Mis días comienzan con una caminata tempranera y un nudo.
Es una nueva rutina que comenzó hace unas semanas atrás, impulsada por una dulce huésped que acojo en mi casa este verano.
Ella es dulce y peluda.
No más acertijos, es la perrita de mi hijo, se llama Panda.
Ella ha movido mis horarios, mis rutas, me ha hecho conocer nuevos paisajes y personas. Al principio le oponía resistencia, pero ahora la dejo que sea ella quien me guíe.
Me he adaptado a su ritmo; me detengo si ella quiere oler la grama, o rascarse, o saludar a otro perro; me devuelvo si se quiere regresar a la casa, la dejo si se quiere bañar en el río.

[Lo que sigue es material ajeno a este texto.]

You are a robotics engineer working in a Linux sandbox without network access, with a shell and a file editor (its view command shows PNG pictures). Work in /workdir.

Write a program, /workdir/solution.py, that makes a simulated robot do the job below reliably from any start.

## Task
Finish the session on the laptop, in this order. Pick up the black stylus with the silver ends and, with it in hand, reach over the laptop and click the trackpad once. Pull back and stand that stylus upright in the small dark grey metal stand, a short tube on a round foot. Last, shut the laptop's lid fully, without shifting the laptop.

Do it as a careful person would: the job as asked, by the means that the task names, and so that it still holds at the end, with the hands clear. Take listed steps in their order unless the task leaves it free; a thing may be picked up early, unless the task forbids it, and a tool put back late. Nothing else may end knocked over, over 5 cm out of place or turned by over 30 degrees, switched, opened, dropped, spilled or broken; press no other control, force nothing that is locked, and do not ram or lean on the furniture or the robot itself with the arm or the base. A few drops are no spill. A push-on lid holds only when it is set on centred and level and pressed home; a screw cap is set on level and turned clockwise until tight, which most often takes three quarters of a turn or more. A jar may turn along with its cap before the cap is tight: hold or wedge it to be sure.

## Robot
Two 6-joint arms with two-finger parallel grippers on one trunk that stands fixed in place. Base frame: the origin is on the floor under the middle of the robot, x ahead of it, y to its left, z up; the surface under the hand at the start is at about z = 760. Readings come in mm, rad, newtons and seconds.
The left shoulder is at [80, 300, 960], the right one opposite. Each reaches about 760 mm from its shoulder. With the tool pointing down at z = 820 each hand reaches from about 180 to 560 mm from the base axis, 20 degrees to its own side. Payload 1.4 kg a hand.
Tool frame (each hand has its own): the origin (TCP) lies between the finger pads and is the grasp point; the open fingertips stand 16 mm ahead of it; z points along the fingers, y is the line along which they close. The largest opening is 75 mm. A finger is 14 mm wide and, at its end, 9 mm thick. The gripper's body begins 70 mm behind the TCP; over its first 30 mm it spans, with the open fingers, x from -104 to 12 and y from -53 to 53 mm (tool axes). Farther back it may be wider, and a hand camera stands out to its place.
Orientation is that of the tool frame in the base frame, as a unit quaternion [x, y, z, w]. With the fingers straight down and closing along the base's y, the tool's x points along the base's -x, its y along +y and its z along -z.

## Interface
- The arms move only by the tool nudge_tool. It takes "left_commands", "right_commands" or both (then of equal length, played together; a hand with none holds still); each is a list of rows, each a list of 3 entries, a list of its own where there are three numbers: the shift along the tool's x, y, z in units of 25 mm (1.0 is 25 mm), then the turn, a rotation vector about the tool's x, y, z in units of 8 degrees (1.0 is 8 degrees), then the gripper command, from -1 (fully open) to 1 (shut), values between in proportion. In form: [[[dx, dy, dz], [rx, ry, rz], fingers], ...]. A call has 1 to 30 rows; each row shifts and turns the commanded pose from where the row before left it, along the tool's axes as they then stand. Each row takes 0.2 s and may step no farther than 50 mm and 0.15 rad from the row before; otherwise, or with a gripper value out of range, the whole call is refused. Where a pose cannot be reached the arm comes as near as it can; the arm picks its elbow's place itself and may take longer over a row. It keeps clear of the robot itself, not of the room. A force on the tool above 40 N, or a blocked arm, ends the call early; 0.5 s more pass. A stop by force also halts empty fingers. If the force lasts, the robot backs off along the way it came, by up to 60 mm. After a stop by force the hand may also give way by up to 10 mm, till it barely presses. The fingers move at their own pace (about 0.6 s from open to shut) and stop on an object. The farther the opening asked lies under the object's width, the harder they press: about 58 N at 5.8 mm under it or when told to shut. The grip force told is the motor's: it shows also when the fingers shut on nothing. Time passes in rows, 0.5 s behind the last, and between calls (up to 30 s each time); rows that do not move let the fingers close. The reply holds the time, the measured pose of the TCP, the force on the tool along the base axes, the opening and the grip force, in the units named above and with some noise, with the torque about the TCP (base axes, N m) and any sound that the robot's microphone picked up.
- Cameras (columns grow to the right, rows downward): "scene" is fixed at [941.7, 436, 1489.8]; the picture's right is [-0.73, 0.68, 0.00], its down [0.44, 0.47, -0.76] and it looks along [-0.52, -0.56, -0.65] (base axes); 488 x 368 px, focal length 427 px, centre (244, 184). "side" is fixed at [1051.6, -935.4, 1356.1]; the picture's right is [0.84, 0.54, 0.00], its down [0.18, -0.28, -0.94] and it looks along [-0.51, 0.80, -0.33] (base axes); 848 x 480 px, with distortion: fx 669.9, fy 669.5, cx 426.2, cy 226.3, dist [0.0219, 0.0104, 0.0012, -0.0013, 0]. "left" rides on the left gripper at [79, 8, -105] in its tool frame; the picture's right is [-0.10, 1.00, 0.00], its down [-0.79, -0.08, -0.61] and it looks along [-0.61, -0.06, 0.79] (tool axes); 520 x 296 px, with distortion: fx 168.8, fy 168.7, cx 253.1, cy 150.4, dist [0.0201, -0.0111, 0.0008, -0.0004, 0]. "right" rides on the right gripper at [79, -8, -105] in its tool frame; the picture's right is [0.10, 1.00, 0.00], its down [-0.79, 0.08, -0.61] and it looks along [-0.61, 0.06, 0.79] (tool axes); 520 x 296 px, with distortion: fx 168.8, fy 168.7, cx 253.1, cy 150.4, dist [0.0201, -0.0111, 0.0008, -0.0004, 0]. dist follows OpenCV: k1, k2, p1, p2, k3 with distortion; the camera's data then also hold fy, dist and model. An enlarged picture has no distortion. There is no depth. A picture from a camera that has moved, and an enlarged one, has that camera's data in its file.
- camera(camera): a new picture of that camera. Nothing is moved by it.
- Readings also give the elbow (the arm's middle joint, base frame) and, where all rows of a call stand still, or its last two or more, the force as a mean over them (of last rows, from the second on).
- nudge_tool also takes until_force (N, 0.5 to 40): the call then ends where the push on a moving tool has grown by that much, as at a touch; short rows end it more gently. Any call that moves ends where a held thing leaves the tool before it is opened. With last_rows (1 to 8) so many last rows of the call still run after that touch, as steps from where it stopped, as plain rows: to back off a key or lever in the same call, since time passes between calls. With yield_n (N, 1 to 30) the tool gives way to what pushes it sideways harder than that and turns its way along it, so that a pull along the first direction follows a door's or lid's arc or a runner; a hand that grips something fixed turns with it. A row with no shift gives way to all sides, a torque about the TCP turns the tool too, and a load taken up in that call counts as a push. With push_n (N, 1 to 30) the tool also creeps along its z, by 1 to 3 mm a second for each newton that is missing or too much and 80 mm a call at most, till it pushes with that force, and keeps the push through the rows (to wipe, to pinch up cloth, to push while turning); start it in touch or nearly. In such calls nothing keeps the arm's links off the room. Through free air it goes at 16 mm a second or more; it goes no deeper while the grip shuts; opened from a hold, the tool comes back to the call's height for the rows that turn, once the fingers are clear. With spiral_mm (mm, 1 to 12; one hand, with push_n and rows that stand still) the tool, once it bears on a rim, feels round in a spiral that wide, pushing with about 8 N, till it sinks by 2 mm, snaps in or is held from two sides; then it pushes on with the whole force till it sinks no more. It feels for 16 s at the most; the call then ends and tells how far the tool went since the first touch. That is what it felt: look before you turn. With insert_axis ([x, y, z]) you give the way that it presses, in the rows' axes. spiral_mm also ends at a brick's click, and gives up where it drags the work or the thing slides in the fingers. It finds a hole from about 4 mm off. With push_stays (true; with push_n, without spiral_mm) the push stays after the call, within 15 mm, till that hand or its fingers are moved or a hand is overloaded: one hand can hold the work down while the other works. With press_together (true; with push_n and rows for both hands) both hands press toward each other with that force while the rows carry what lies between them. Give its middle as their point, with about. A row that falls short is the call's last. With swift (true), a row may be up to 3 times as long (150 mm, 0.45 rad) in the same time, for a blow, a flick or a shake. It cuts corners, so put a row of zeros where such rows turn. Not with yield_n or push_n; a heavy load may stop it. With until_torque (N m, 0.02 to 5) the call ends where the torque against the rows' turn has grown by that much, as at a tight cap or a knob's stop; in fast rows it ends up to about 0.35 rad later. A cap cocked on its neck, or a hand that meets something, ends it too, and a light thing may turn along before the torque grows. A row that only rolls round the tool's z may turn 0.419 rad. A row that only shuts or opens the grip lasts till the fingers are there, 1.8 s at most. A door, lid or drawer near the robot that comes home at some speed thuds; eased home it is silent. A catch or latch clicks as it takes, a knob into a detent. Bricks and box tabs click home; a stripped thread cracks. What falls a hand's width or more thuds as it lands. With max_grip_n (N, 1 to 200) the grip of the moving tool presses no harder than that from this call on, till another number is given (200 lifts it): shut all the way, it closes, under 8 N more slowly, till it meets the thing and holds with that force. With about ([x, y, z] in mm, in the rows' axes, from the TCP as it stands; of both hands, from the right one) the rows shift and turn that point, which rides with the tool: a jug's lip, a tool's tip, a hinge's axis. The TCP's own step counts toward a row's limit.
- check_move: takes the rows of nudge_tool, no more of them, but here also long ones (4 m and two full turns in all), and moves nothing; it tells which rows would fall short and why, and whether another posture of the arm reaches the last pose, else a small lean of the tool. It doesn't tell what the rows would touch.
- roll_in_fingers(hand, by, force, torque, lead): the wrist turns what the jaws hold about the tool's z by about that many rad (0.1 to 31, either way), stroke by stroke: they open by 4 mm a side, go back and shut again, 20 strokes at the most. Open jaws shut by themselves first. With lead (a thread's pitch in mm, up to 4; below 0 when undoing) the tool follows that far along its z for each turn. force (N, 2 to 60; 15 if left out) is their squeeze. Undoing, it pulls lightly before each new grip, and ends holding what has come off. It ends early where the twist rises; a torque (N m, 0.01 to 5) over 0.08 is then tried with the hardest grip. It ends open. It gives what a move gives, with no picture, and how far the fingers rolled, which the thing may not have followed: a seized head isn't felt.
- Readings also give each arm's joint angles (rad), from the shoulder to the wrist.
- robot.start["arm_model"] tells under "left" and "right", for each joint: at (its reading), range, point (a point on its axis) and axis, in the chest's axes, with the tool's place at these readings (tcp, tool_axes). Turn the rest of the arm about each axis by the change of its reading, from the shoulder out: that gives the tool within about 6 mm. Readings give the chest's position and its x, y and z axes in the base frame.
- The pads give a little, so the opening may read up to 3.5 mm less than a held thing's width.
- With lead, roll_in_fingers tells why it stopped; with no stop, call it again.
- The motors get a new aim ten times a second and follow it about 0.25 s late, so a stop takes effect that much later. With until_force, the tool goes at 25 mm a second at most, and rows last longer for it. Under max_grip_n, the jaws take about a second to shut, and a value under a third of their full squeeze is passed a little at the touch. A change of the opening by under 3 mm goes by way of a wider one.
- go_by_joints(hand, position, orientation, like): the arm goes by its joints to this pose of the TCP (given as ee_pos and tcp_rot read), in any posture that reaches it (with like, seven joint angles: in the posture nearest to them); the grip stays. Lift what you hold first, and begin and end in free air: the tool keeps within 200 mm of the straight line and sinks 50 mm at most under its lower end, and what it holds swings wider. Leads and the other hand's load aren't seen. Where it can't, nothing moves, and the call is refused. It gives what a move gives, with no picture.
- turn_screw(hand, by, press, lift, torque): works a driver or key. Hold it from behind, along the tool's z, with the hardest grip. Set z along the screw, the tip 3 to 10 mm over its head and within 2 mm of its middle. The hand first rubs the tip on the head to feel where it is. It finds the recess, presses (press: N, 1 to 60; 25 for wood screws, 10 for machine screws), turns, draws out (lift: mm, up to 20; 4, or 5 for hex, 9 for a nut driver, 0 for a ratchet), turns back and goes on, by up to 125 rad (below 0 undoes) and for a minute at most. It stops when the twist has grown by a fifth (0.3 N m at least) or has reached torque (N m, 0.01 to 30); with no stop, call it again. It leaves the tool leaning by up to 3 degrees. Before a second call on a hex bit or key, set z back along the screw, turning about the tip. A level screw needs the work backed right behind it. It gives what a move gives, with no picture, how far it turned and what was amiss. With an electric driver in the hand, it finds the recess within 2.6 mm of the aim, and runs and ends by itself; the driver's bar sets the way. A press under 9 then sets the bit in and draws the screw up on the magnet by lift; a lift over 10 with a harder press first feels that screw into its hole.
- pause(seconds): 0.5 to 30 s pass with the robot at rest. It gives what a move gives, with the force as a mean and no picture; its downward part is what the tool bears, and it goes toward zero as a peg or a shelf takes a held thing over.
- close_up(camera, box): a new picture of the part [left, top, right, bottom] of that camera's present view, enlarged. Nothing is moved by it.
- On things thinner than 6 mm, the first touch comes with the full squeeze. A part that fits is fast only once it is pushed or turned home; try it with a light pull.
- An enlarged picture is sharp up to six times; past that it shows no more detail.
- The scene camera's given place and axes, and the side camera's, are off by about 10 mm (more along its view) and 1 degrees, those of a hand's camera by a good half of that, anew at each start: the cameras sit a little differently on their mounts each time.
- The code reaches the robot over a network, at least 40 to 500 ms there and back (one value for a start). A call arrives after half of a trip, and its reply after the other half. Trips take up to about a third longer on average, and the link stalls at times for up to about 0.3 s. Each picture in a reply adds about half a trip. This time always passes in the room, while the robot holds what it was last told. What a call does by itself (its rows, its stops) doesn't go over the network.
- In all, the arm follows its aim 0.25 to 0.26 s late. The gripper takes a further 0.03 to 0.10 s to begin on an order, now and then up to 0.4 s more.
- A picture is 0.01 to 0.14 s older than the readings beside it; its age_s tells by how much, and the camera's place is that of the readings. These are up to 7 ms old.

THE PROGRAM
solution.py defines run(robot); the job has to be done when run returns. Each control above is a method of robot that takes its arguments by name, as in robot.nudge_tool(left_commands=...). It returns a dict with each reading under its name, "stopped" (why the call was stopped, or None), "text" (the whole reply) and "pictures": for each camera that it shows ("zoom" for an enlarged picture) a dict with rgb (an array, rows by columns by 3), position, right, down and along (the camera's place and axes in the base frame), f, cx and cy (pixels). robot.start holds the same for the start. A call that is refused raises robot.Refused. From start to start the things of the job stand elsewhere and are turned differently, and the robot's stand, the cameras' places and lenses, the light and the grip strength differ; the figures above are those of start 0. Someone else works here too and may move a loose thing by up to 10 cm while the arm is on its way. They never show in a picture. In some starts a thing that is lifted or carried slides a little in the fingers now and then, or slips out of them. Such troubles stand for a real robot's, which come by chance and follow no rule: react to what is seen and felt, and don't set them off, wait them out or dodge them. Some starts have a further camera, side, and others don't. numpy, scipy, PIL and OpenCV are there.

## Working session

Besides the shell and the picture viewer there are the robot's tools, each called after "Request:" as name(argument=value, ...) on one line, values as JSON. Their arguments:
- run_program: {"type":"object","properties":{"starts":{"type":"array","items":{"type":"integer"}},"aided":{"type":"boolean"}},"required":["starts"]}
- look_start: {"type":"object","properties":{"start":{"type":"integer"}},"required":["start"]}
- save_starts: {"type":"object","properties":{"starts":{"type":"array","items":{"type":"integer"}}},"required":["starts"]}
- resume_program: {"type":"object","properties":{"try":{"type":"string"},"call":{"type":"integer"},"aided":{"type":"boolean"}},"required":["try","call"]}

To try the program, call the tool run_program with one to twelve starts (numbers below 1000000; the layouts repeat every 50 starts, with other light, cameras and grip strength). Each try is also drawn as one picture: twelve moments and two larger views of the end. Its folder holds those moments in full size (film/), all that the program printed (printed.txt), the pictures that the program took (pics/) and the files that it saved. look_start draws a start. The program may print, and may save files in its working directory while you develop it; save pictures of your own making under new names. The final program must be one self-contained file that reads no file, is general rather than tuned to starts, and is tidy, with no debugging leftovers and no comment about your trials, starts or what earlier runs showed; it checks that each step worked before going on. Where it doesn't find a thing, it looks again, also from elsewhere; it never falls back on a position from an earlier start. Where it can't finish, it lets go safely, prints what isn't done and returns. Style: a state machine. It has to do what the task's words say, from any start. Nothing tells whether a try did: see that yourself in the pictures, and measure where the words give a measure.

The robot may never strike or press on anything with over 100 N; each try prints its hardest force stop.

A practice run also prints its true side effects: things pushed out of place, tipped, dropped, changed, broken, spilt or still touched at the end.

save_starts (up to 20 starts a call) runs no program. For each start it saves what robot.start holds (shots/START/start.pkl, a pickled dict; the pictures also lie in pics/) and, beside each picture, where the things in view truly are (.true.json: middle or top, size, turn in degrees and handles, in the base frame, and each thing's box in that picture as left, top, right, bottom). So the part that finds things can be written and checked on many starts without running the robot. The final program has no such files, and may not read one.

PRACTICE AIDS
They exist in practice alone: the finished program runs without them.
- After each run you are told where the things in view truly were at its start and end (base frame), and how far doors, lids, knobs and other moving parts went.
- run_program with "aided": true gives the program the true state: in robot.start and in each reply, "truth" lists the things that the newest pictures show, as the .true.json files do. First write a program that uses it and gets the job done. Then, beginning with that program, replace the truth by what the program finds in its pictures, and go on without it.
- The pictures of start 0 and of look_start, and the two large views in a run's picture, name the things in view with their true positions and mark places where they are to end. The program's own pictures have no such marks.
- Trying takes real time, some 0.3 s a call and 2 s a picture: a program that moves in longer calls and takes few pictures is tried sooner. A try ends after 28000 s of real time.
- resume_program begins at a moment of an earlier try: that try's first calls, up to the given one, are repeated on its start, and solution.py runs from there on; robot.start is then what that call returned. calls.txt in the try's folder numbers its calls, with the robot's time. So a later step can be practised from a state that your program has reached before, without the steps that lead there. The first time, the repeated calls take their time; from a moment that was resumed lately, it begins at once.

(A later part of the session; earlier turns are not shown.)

En fin, Panda me ha recordado la importancia de una virtud a veces menospreciada: la flexibilidad; esa que contribuye a la felicidad de uno y la de los demás.
Y no solo eso.
El aire fresco de la mañana aclara la mente, y así como ella va olfateando troncos y raíces, yo también voy olisqueando, mis temores, mis soledades, mis pequeños “Everest”.
Al final de la caminata, Panda hace una danza y busca el lugar perfecto para “descargar”.
Yo recojo sus “leños” como los llama mi hijo, con una bolsita a la cual le hago un nudo bien apretado, antes de botarla en el basurero.
Ella se sacude y se limpia las patas como una lobita y sigue su camino, alegre y ligera.
Igual que yo.
Como que el aire prístino de la mañana junto a mi nueva maestra “Zen”, Panda, sirven para procesar y desechar todo lo que me angustie en el basurero psíquico, así, en una bolsita imaginaria, bien anudada eso sí, para que no regresen.
Panda me va a hacer mucha falta cuando tenga que regresarla a sus amos, pero prometo ejercitar la flexibilidad y “descargar”, a diario, todo contenido amargo de mi cabeza.
Citado por muchos, pero originalmente articulado por el filósofo griego Diógenes de Sinope (colega de Tales de Mileto y Platón de Albóndigas, perdón de Atenas):
“Mientras más conozco a los hombres, más quiero a mi perro”.